9128 posts in 2717 days


#9 posted 08-02-2017 05:45 PM


Looks totally functional!
My only concern is the cantilevered mounting of the rest. If you get into bigger objects it may become a bit springy.
- splintergroup

That is a legit concern and one that I have as well. I made this using the shanks of long 3/4” dia. partially threaded bolts, and the rest is 10” long. It does spring a little, but most of that comes form 1/2” thick the aluminum block.

I’m thinking about machining another one that is not as long, from 3/4” aluminum stock.

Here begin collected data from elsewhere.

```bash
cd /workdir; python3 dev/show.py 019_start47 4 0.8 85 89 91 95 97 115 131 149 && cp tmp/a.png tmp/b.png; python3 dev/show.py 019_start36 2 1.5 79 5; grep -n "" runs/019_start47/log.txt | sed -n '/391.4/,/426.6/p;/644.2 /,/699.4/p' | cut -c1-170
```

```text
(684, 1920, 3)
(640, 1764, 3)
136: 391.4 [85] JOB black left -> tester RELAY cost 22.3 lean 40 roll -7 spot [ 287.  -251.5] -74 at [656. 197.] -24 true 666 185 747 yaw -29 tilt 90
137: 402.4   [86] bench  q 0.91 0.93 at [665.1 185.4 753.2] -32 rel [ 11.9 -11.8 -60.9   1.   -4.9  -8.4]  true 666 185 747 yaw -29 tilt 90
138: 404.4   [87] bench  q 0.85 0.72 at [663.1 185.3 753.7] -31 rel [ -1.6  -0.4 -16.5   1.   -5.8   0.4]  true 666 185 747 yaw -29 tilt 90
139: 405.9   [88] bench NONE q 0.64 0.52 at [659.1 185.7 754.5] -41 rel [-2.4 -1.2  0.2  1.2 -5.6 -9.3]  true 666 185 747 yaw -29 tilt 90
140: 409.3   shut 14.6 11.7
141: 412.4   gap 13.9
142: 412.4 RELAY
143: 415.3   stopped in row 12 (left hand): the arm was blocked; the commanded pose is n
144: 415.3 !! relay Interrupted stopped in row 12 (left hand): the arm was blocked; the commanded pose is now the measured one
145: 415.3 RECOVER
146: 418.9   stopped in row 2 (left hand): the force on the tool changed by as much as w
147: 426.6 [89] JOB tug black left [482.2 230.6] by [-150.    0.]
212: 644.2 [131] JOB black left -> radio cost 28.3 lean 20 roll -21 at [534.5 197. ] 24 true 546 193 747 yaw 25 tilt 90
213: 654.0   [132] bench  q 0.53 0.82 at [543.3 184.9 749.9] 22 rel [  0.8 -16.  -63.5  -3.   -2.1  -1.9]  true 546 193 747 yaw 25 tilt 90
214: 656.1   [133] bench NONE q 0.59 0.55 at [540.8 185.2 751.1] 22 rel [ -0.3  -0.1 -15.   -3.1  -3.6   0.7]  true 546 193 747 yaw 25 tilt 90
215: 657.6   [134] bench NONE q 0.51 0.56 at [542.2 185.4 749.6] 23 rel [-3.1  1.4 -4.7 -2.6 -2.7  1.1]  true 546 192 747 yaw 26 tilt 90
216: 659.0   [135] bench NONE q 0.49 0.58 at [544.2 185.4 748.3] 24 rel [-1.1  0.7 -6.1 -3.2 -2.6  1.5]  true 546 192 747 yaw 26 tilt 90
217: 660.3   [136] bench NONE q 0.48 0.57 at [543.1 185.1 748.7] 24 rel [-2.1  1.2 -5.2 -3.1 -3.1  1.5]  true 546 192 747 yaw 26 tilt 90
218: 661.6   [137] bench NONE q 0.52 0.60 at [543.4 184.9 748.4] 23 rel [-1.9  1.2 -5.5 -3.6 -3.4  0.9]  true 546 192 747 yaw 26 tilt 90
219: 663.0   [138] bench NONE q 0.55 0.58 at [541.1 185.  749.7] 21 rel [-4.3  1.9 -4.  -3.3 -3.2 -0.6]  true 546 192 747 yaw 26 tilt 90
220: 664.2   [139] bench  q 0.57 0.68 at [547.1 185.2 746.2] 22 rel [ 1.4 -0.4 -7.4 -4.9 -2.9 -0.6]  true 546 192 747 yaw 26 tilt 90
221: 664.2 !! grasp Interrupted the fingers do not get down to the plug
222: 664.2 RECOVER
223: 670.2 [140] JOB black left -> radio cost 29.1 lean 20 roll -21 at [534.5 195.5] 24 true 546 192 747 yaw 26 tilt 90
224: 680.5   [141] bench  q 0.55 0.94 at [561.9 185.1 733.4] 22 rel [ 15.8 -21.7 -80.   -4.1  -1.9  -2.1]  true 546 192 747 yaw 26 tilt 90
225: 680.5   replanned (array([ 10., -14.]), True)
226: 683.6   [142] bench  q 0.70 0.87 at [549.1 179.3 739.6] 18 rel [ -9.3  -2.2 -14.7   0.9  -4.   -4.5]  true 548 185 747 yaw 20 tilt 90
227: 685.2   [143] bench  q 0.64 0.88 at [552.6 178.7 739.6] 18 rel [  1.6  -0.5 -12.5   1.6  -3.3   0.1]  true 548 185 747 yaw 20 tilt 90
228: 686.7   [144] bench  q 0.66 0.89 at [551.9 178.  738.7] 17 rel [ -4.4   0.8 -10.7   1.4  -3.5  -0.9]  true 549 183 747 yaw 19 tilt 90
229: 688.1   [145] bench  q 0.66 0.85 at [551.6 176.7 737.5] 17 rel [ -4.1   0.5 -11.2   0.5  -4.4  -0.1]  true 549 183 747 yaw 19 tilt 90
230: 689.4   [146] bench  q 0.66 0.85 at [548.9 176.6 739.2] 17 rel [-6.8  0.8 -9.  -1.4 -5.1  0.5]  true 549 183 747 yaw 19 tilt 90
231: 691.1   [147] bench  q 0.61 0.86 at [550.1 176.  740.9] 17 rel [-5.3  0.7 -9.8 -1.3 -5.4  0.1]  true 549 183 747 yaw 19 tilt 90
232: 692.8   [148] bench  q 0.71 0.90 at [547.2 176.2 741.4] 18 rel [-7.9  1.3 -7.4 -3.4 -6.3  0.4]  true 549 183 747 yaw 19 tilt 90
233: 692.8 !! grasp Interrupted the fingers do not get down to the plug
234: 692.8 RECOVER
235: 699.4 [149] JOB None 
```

-- Matt -- I yam what I yam and that's all what I yam

View MrRon's profile

MrRon

5483 posts in 3632 days


#10 posted 08-02-2017 05:54 PM

I’m not so happy with using a metal lathe for turning wood. First, wood chips and dust will get into the workings of the lathe and compromise the accuracy. Second, the speeds are usually not fast enough for turning wood. I have a great old Sheldon metal working lathe, but for woodworking, I bought a wood lathe. I have on occasion, turned a piece of wood on the Sheldon, but I didn’t like the mess it made.There’s a saying; “use the right tool for the right purpose”. That I believe. A metal working lathe is a precision machine and should be treated with respect.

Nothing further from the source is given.